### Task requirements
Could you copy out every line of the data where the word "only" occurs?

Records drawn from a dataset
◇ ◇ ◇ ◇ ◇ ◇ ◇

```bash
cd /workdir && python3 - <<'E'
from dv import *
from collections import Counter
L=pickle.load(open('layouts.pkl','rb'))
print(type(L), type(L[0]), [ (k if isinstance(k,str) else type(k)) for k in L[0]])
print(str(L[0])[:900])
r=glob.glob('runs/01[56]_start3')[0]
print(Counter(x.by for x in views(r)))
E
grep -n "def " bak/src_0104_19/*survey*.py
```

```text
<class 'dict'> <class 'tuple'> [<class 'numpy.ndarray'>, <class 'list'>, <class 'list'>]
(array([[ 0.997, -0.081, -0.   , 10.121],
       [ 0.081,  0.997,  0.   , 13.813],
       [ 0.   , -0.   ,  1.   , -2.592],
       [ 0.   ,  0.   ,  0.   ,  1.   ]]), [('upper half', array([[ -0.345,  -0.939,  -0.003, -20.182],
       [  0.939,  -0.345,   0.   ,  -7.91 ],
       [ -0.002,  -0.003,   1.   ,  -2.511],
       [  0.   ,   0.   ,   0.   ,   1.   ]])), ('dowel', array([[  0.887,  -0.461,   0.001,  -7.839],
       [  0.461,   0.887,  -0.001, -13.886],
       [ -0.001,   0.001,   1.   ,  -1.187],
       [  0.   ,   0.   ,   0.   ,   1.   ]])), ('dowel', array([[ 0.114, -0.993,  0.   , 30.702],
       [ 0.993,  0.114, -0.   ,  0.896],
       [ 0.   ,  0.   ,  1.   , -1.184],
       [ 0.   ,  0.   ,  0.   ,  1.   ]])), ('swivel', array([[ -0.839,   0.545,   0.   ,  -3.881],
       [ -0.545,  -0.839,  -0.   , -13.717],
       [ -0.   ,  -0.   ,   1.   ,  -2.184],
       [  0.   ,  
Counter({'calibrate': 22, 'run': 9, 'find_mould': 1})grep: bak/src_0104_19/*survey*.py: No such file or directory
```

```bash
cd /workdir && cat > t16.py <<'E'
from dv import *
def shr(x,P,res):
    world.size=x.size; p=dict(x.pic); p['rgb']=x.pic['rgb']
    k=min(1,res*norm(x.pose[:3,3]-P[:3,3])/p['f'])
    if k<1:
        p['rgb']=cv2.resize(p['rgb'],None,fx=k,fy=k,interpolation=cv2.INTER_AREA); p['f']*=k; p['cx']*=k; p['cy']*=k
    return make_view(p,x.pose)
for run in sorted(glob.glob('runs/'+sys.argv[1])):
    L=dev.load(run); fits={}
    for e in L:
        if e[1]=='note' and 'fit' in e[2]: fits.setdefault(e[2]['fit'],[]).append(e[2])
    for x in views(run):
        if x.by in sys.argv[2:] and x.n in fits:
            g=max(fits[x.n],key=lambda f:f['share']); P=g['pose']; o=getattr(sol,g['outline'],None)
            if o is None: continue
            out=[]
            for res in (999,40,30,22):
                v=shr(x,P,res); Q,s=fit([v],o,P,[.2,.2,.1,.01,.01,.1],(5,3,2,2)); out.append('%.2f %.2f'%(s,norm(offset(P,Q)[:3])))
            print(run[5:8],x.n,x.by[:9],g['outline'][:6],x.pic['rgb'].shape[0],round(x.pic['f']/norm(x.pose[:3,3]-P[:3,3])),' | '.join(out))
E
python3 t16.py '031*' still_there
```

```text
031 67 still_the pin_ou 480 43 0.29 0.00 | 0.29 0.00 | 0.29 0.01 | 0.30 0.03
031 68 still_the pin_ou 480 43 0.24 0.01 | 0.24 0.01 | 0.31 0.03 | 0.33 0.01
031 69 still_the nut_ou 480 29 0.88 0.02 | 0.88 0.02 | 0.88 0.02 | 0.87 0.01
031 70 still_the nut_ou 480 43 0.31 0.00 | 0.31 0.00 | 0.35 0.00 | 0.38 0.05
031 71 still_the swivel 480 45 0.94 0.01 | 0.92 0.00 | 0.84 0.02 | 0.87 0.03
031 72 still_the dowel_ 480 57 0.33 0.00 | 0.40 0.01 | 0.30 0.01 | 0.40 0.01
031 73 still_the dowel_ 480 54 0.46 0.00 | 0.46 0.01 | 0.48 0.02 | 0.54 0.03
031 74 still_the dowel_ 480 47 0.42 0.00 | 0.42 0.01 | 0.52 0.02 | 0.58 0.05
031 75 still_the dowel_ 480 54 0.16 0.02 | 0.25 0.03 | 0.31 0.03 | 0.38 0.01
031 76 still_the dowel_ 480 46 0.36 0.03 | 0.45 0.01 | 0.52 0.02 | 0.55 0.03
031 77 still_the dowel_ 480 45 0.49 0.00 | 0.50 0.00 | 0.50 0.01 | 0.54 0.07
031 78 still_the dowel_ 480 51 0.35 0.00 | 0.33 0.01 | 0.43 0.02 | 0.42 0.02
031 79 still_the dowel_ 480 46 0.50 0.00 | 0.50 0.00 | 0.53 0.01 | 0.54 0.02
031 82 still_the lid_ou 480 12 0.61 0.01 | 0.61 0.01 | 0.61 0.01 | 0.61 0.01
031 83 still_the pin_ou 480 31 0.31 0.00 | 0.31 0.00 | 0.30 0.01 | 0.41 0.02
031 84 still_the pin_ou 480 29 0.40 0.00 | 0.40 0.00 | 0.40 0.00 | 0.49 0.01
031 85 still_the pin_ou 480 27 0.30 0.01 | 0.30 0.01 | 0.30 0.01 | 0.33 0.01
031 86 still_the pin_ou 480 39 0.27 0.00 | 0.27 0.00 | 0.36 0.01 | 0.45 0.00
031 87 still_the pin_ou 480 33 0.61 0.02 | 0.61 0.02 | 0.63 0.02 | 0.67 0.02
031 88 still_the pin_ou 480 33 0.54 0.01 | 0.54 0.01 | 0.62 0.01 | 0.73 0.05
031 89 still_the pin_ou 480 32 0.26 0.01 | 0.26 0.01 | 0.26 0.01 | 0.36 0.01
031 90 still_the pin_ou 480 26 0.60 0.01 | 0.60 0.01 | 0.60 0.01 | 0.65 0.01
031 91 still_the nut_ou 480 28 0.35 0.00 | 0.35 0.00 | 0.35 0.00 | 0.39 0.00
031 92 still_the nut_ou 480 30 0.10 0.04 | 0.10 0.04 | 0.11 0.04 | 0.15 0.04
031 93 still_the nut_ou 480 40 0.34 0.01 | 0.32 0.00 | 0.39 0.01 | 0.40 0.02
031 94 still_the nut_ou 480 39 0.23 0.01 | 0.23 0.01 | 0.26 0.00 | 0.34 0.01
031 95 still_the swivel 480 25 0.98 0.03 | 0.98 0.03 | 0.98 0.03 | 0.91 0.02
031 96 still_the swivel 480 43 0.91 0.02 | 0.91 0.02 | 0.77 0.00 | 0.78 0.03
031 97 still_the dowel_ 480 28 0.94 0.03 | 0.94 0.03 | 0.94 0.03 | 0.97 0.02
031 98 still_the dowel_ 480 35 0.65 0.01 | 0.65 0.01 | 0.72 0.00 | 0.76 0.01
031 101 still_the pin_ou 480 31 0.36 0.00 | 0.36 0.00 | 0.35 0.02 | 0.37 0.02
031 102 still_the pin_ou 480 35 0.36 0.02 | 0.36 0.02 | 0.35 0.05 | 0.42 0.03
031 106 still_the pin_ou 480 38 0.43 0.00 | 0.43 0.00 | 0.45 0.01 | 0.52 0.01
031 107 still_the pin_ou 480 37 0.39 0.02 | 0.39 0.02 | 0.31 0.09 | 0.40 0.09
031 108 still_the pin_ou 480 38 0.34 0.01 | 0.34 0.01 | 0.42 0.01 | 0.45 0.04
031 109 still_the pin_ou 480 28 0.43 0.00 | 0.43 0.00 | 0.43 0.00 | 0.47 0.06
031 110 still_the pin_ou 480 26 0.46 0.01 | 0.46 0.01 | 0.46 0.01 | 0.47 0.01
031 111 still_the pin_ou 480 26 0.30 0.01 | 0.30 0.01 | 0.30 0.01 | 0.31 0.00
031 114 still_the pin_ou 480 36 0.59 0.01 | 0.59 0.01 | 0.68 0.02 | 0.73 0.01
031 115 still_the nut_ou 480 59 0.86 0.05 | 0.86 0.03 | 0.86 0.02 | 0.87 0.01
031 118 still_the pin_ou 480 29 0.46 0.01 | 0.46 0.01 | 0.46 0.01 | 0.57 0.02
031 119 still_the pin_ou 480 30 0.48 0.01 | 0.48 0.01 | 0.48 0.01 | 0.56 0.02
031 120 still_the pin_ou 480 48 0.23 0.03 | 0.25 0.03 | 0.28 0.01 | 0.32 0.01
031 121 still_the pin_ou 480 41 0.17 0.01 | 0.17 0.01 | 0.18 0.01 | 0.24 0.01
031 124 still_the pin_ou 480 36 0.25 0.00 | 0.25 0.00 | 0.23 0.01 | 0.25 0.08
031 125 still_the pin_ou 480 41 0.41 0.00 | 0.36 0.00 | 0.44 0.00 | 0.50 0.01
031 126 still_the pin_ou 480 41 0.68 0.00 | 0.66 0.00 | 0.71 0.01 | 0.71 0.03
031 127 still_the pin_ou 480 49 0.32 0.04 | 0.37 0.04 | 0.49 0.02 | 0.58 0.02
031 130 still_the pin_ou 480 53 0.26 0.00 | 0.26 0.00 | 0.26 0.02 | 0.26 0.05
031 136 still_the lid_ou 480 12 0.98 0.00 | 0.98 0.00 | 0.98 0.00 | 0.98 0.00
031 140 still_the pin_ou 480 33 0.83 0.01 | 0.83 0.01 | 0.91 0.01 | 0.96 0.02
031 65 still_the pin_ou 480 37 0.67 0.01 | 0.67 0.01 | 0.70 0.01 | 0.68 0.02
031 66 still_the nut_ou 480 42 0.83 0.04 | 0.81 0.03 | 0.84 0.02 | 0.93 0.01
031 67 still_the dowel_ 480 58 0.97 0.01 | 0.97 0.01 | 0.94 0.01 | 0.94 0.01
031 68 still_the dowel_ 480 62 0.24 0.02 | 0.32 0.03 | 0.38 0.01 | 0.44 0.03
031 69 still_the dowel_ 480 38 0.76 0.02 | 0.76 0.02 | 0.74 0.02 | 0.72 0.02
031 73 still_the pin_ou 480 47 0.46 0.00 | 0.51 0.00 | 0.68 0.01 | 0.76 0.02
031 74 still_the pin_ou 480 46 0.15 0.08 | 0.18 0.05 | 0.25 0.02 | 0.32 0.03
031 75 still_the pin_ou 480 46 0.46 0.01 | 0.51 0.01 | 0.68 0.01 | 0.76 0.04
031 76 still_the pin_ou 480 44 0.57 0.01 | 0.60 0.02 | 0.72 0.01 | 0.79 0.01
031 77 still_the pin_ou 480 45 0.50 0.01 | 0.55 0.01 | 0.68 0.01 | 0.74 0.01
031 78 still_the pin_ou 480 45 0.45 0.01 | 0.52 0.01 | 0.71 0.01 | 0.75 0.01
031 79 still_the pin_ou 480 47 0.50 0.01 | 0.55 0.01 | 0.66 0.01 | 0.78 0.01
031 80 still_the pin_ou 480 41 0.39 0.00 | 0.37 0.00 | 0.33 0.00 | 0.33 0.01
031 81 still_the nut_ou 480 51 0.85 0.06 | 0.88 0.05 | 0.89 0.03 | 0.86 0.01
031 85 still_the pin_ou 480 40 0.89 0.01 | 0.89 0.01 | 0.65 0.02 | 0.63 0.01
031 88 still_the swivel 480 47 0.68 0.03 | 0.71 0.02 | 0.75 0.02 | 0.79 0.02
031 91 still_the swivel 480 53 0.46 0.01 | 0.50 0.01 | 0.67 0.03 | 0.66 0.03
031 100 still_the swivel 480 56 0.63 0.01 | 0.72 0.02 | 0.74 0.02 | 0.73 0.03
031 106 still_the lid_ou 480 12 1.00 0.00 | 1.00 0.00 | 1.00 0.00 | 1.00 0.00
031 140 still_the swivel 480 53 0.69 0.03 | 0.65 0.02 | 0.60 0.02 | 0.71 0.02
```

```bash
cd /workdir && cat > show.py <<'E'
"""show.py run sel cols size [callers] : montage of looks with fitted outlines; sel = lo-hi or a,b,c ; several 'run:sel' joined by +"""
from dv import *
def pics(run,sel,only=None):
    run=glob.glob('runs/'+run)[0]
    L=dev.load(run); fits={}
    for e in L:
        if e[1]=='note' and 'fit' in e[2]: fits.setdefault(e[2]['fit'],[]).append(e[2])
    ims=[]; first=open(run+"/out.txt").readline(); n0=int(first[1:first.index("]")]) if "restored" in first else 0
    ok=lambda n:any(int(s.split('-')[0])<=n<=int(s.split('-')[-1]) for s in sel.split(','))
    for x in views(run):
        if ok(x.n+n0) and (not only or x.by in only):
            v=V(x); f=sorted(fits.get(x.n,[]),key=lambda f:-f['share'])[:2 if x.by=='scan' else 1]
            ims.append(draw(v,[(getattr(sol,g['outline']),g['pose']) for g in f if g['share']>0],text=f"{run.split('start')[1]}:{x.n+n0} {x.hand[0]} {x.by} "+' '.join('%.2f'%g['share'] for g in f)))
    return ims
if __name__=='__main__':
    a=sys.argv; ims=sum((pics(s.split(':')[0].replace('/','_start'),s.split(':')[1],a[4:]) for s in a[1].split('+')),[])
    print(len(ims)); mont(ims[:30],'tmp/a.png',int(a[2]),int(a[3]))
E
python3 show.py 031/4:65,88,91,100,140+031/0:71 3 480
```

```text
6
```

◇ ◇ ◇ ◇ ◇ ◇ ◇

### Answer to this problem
def pics(run,sel,only=None):
        if ok(x.n+n0) and (not only or x.by in only):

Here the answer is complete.